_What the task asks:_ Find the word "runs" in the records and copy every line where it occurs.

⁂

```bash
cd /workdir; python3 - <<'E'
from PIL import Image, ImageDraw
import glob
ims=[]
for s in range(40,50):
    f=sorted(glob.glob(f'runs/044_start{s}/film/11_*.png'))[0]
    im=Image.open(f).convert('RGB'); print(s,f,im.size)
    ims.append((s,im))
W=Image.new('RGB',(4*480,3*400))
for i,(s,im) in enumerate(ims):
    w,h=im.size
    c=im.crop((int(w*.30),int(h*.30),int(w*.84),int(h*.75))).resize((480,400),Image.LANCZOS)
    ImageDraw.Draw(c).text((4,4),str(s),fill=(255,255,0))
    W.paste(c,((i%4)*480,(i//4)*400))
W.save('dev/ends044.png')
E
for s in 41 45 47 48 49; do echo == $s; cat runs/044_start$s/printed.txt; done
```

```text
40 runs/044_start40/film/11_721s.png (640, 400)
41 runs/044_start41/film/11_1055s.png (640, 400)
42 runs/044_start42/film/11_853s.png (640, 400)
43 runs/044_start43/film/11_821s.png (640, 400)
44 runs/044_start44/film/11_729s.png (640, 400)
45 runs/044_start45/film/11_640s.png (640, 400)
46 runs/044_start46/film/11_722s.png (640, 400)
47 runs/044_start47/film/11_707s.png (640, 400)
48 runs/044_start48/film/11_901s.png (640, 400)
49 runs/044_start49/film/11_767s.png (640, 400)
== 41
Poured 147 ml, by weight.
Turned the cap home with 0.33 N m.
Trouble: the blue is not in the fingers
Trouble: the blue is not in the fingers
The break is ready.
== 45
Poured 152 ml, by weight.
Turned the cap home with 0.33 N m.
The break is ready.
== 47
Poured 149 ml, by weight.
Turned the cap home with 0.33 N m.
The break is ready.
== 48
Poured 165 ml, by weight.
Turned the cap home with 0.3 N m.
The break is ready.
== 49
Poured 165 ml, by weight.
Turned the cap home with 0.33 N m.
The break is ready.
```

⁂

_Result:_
    f=sorted(glob.glob(f'runs/044_start{s}/film/11_*.png'))[0]
for s in 41 45 47 48 49; do echo == $s; cat runs/044_start$s/printed.txt; done
40 runs/044_start40/film/11_721s.png (640, 400)
41 runs/044_start41/film/11_1055s.png (640, 400)
42 runs/044_start42/film/11_853s.png (640, 400)
43 runs/044_start43/film/11_821s.png (640, 400)
44 runs/044_start44/film/11_729s.png (640, 400)
45 runs/044_start45/film/11_640s.png (640, 400)
46 runs/044_start46/film/11_722s.png (640, 400)
47 runs/044_start47/film/11_707s.png (640, 400)
48 runs/044_start48/film/11_901s.png (640, 400)
49 runs/044_start49/film/11_767s.png (640, 400)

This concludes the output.